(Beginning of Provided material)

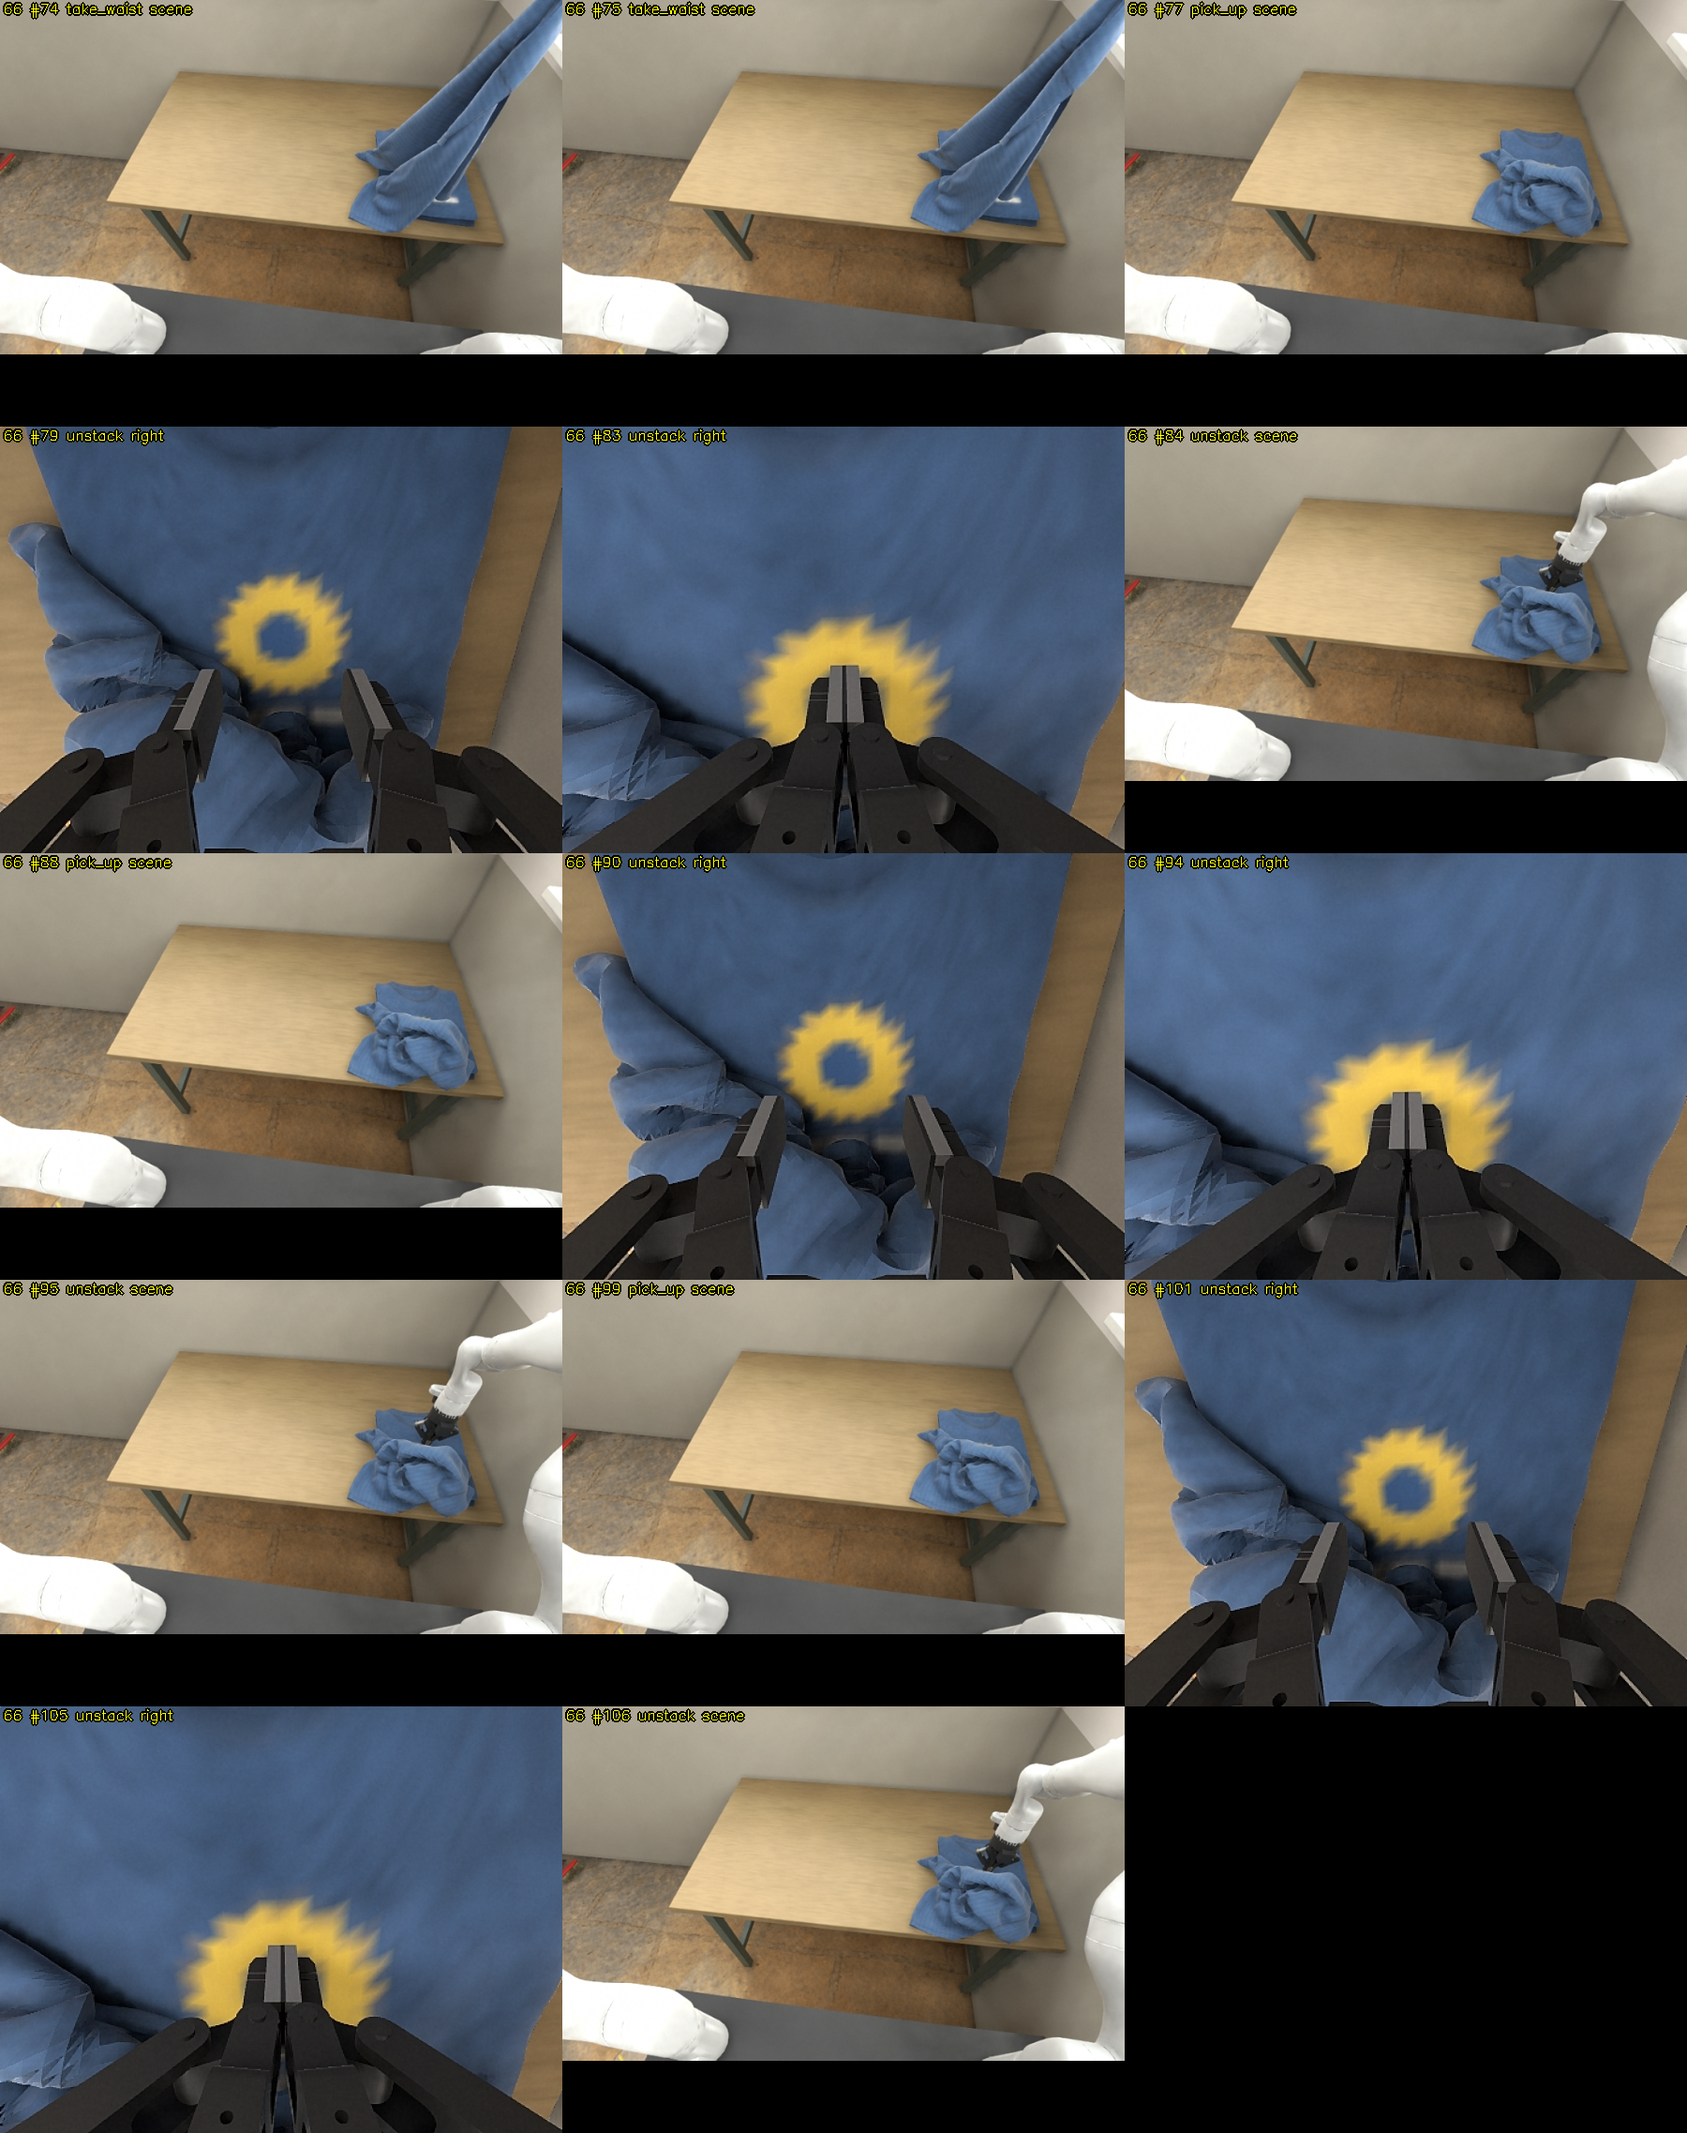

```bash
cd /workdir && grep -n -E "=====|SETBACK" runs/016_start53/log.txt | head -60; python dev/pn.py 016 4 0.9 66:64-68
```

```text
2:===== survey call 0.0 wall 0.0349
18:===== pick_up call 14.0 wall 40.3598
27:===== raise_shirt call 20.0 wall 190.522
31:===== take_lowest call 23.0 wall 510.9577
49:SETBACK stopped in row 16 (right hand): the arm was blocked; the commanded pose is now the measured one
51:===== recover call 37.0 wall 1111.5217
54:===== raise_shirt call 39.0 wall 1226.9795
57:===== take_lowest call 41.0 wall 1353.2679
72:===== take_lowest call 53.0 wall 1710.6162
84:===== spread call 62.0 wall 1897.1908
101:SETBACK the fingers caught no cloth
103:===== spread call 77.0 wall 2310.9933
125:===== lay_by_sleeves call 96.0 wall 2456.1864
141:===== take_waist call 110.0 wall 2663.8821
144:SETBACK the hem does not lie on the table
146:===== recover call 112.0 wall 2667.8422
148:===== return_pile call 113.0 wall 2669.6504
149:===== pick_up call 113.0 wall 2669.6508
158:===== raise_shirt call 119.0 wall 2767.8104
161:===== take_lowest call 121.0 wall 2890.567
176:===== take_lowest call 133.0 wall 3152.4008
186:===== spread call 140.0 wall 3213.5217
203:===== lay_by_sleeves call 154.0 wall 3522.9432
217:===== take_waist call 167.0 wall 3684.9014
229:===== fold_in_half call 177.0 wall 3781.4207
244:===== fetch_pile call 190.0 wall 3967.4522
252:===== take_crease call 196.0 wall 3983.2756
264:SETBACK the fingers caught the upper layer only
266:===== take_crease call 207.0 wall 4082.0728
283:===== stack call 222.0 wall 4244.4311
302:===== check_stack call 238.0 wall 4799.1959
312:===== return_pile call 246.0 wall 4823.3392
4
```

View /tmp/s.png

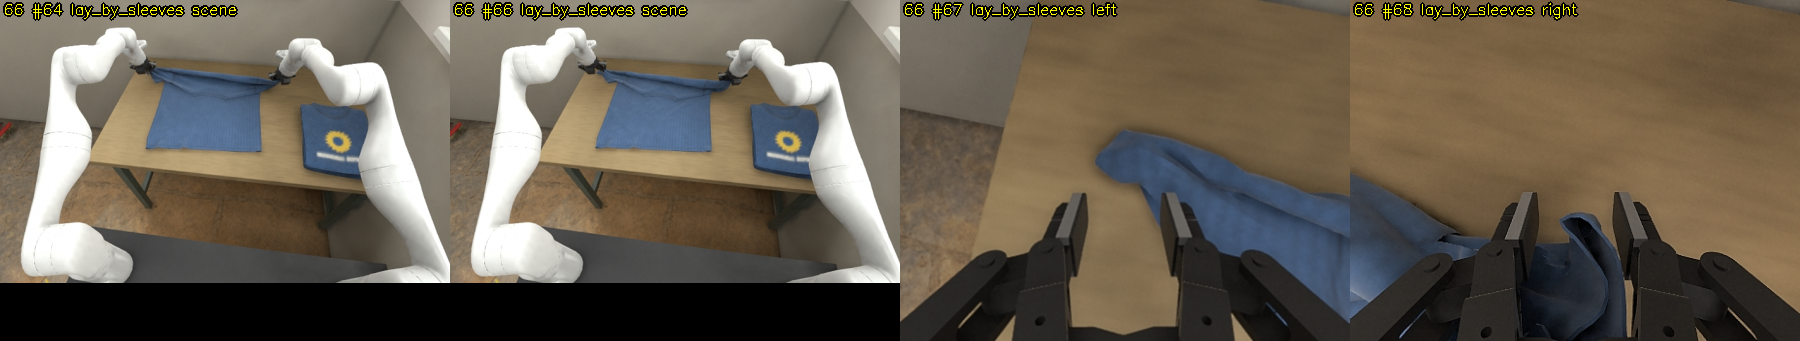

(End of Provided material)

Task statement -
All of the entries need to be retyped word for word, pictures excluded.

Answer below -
```bash
cd /workdir && grep -n -E "=====|SETBACK" runs/016_start53/log.txt | head -60; python dev/pn.py 016 4 0.9 66:64-68
```

```text
2:===== survey call 0.0 wall 0.0349
18:===== pick_up call 14.0 wall 40.3598
27:===== raise_shirt call 20.0 wall 190.522
31:===== take_lowest call 23.0 wall 510.9577
49:SETBACK stopped in row 16 (right hand): the arm was blocked; the commanded pose is now the measured one
51:===== recover call 37.0 wall 1111.5217
54:===== raise_shirt call 39.0 wall 1226.9795
57:===== take_lowest call 41.0 wall 1353.2679
72:===== take_lowest call 53.0 wall 1710.6162
84:===== spread call 62.0 wall 1897.1908
101:SETBACK the fingers caught no cloth
103:===== spread call 77.0 wall 2310.9933
125:===== lay_by_sleeves call 96.0 wall 2456.1864
141:===== take_waist call 110.0 wall 2663.8821
144:SETBACK the hem does not lie on the table
146:===== recover call 112.0 wall 2667.8422
148:===== return_pile call 113.0 wall 2669.6504
149:===== pick_up call 113.0 wall 2669.6508
158:===== raise_shirt call 119.0 wall 2767.8104
161:===== take_lowest call 121.0 wall 2890.567
176:===== take_lowest call 133.0 wall 3152.4008
186:===== spread call 140.0 wall 3213.5217
203:===== lay_by_sleeves call 154.0 wall 3522.9432
217:===== take_waist call 167.0 wall 3684.9014
229:===== fold_in_half call 177.0 wall 3781.4207
244:===== fetch_pile call 190.0 wall 3967.4522
252:===== take_crease call 196.0 wall 3983.2756
264:SETBACK the fingers caught the upper layer only
266:===== take_crease call 207.0 wall 4082.0728
283:===== stack call 222.0 wall 4244.4311
302:===== check_stack call 238.0 wall 4799.1959
312:===== return_pile call 246.0 wall 4823.3392
4
```

View /tmp/s.png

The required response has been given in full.